It's the nontrivial extension. Here is why:

Let $\pi=\pi_F$ and consider

$$ 0\to \pi_*\mathscr O_A \to \pi_*\mathscr F \to \pi_*\mathscr O_A(-E_p)\to R^1\pi_*\mathscr O_A \to \dots $$

Now

1) $\pi_*\mathscr O_A\simeq \mathscr O_F$ and $\pi_*\mathscr O_A(-E_p)\simeq\mathscr O_F(-p)$

2) $R^1\pi_*\mathscr O_A\simeq R^1\pi_*\omega_A$ is torsion-free by Kollár's theorem (I guess it is also isomorphic to $\omega_F\simeq \mathscr O_F$ so you don't even need Kollár here), so

3) if $\pi_*\mathscr F\to \pi_*\mathscr O_A(-E_p)$ is not surjective, then it is zero.

4) $\pi_*\mathscr F$ is torsion free and hence locally free.

Suppose that the restriction of your sequence to any fiber is a trivial extension. Then $\pi_*\mathscr F$ has to have rank $2$ and hence by 1) and 3) the map $\pi_*\mathscr F\to \pi_*\mathscr O_A(-E_p)\simeq \mathscr O_F(-p)$ is surjective.

Next, take the short exact sequence $$ 0\to \mathscr O_F\to \pi_*\mathscr F \to \mathscr O_F(-p) \to 0. $$ This is necessarily the trivial extension, but also by construction it is the push-forward of your original sequence.

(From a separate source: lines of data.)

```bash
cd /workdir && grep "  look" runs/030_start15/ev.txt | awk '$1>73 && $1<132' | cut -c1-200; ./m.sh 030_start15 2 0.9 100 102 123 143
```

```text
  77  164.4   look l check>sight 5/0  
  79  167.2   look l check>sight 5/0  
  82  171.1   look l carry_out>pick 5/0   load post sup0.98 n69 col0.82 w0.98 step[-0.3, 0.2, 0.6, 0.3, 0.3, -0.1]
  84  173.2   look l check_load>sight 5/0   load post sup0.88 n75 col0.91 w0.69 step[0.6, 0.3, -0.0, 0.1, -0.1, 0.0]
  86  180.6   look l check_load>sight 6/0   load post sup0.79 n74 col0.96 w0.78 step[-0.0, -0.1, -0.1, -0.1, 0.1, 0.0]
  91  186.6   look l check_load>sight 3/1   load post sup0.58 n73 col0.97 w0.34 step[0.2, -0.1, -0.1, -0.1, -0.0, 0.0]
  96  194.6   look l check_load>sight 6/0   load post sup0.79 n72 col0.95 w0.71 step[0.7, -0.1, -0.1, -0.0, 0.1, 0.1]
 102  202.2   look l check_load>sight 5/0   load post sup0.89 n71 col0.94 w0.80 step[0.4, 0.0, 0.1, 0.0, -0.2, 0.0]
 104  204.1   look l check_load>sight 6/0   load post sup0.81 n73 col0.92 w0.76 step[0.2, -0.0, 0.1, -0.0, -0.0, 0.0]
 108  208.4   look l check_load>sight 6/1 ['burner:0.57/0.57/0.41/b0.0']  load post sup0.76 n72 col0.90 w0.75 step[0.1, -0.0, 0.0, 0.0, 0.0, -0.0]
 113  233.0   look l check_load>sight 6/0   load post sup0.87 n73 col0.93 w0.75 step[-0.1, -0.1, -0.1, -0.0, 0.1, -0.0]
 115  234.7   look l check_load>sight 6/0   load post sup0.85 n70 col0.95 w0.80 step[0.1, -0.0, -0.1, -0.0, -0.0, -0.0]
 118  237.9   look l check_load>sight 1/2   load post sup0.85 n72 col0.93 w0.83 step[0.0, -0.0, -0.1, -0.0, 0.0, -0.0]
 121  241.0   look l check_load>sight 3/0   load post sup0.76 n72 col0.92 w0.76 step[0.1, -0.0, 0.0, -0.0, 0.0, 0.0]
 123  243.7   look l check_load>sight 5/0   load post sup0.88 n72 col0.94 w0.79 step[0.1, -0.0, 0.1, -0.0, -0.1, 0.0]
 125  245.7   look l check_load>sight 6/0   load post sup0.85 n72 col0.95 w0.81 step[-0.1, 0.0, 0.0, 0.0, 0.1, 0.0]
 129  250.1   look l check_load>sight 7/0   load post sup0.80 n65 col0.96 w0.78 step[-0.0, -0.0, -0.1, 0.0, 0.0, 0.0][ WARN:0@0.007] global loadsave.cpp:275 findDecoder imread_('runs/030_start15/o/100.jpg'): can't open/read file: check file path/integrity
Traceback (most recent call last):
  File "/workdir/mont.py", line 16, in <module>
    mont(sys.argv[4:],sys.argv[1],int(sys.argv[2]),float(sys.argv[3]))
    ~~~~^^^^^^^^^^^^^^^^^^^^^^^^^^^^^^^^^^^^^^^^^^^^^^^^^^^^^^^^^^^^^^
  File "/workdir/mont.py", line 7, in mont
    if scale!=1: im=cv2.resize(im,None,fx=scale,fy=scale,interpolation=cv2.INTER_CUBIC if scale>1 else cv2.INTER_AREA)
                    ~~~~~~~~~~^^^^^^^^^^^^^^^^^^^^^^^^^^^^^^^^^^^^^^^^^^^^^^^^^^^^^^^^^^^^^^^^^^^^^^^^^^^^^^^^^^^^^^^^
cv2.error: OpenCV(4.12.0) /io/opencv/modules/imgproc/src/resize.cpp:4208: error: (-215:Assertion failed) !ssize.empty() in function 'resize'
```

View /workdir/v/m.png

Then the pull-back of this sequence maps functorially to the original sequence and you get an isomorphism on the sides, so you get an isomorphism in the middle as well. That implies that $\mathcal F$ is a trivial extension, which is an obvious contradiction.

Now as a side result we get that $\mathscr O_F\simeq \pi_*\mathscr O_A\simeq \pi_*\mathscr F$ from the beginning of the long exact sequence and \begin{multline} 0\to \pi_*\mathscr O_A(-E_p)\simeq\mathscr O_F(-p)\to R^1\pi_*\mathscr O_A\simeq\mathscr O_F\to R^1\pi_*\mathscr F \to \\ \to R^1\pi_*\mathscr O_A(-E_p)\simeq \mathscr O_F(-p)\otimes R^1\pi_*\omega_A\simeq \mathscr O_F(-p)\to 0 \end{multline} so $\pi_*\mathscr F\simeq \mathscr O_F$ and $R^1\pi_*\mathscr F\simeq \mathscr O_p\oplus \mathscr O_F(-p)$.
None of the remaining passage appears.